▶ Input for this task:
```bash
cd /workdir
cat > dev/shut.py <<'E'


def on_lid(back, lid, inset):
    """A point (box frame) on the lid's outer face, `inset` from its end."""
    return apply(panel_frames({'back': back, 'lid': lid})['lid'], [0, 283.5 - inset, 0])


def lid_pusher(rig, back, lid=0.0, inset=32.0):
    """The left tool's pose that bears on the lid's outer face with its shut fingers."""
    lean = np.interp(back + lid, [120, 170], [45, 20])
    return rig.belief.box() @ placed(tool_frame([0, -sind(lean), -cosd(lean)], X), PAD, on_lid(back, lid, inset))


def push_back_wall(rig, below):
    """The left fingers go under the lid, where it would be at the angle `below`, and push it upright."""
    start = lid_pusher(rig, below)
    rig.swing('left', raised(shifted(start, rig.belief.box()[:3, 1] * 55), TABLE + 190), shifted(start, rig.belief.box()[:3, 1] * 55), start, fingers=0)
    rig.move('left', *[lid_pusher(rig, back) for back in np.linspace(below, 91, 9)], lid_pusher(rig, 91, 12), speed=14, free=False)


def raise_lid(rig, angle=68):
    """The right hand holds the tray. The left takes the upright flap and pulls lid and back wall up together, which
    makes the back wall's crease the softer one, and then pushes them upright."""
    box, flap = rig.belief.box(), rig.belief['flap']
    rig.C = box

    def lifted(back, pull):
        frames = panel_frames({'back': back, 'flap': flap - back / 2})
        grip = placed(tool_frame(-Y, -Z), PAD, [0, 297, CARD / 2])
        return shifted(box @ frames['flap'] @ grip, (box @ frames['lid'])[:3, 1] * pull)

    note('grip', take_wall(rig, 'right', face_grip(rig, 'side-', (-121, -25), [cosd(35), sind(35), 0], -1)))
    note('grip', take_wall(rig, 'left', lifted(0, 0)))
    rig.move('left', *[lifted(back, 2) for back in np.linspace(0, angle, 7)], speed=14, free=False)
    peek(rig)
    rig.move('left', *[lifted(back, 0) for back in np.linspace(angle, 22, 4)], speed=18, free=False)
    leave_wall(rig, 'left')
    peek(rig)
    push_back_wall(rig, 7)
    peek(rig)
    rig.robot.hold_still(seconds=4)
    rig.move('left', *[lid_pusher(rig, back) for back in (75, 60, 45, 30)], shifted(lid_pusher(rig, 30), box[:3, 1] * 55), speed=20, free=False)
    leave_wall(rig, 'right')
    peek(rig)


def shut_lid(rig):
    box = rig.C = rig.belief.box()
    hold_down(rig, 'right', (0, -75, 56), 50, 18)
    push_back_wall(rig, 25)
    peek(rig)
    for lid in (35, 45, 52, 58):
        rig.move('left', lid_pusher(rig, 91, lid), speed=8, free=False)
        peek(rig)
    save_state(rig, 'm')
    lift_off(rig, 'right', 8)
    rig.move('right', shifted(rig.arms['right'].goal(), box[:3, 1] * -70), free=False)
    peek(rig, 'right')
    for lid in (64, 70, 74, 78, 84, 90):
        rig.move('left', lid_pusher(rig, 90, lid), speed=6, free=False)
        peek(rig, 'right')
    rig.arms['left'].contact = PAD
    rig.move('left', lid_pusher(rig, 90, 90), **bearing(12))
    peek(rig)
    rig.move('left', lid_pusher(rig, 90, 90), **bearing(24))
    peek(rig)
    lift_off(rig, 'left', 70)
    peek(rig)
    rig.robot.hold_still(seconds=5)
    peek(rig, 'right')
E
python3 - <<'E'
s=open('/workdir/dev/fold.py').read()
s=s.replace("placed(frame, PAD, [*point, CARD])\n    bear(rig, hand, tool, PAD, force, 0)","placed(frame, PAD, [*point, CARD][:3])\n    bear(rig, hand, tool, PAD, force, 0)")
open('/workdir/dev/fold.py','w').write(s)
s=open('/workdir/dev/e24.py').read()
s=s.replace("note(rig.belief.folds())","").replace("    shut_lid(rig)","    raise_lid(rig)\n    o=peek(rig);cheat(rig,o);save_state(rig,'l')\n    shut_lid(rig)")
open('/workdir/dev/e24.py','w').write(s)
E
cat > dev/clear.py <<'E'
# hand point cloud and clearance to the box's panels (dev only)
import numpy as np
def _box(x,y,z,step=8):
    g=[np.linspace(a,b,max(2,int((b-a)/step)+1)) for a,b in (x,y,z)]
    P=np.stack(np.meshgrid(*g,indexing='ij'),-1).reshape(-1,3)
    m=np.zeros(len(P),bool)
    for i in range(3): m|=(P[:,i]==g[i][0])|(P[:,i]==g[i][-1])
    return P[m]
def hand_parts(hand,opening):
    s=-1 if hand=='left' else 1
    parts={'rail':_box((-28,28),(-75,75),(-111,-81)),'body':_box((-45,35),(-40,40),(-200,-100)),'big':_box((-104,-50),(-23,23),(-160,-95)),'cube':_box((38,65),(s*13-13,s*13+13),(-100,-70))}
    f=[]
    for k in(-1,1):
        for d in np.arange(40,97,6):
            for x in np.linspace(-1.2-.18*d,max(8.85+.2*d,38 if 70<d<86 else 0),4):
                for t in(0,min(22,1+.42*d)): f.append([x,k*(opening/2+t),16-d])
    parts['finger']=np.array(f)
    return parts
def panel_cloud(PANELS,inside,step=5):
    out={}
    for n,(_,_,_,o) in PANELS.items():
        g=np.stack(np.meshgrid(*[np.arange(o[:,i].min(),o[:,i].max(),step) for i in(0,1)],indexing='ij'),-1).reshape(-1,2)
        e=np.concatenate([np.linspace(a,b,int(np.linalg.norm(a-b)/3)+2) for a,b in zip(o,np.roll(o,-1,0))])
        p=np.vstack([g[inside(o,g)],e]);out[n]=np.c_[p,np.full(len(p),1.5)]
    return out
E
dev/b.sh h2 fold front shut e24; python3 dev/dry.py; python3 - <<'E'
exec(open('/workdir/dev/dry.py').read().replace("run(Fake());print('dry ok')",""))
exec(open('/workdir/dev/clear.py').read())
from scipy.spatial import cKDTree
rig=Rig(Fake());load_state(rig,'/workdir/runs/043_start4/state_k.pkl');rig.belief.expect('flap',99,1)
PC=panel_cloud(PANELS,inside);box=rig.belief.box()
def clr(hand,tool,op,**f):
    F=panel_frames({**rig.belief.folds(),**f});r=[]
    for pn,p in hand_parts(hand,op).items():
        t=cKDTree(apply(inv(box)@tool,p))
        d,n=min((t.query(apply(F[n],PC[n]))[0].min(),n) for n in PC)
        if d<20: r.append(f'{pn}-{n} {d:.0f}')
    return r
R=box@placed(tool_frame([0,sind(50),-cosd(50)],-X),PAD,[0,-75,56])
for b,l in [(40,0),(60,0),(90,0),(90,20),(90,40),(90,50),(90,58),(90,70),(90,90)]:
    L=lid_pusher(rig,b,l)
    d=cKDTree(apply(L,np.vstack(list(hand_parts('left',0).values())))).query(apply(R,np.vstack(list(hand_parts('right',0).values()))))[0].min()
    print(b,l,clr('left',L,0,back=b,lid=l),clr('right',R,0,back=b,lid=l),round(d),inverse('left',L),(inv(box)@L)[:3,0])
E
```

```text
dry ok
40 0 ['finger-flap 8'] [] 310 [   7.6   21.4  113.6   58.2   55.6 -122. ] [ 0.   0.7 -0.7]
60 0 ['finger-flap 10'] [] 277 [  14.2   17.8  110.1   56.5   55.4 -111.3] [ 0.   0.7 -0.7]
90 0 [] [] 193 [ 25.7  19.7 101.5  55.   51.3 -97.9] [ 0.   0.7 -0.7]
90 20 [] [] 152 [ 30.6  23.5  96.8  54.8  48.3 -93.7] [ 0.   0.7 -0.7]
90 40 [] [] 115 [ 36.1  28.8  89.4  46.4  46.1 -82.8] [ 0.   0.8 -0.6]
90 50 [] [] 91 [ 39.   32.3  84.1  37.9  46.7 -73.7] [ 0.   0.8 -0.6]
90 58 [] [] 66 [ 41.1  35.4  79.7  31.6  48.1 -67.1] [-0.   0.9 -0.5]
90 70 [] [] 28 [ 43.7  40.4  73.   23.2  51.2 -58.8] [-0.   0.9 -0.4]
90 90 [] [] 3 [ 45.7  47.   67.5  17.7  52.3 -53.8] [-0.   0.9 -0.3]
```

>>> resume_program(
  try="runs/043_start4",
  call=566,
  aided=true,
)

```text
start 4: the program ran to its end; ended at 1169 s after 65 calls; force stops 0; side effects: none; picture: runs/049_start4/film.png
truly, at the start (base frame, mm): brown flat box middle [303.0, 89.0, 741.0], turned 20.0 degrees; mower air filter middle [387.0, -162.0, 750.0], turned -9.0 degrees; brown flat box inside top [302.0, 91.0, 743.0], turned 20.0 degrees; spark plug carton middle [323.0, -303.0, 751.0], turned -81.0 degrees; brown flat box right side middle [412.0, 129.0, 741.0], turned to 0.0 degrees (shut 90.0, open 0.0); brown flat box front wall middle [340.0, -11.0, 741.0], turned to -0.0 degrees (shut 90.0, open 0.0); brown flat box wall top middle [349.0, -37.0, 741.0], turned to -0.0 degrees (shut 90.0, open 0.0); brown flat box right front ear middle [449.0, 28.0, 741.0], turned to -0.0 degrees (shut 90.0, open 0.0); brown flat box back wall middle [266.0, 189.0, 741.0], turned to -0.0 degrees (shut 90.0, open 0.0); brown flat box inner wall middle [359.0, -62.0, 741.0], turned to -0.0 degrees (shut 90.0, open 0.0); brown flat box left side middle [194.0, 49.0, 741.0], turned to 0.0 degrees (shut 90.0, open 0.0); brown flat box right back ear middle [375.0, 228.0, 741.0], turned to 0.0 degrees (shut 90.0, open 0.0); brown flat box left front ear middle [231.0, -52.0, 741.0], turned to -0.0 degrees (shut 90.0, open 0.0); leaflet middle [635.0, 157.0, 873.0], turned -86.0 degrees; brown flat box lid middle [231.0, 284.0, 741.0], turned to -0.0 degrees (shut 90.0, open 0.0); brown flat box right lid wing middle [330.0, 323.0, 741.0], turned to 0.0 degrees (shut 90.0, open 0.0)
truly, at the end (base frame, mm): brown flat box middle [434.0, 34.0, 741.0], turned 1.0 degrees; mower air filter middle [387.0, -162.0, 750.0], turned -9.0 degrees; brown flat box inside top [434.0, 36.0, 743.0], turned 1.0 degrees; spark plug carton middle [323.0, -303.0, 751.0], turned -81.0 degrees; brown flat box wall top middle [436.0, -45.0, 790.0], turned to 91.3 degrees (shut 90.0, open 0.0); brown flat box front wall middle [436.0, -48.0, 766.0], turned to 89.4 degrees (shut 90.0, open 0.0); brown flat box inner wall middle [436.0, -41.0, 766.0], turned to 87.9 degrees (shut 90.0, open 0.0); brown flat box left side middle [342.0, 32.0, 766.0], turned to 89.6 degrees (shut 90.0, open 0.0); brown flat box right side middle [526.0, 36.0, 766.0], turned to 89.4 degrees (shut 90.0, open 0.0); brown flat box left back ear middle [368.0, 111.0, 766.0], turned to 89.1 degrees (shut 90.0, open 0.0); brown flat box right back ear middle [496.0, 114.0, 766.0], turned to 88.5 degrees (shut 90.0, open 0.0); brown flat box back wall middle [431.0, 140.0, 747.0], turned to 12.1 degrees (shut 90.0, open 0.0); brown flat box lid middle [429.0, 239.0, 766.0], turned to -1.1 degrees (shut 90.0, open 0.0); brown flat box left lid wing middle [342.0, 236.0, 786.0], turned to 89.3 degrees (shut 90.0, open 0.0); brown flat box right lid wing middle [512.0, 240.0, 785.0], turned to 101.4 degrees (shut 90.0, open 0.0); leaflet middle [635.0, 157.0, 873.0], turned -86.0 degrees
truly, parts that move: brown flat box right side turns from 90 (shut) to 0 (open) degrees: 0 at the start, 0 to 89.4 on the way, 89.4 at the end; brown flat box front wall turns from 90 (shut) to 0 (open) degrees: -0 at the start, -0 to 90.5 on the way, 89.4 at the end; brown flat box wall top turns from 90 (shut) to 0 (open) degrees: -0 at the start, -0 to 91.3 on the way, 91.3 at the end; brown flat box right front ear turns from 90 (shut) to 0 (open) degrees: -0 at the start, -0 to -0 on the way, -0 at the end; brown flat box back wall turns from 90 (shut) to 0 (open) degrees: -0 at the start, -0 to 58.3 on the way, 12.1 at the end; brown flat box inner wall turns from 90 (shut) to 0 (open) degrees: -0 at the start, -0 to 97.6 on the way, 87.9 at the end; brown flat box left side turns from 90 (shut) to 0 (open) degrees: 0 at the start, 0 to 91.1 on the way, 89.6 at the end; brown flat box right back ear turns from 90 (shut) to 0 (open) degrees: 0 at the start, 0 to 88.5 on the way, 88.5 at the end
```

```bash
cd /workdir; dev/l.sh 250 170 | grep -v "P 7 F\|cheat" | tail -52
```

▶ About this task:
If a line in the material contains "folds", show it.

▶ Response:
s=s.replace("note(rig.belief.folds())","").replace("    shut_lid(rig)","    raise_lid(rig)\n    o=peek(rig);cheat(rig,o);save_state(rig,'l')\n    shut_lid(rig)")
    F=panel_frames({**rig.belief.folds(),**f});r=[]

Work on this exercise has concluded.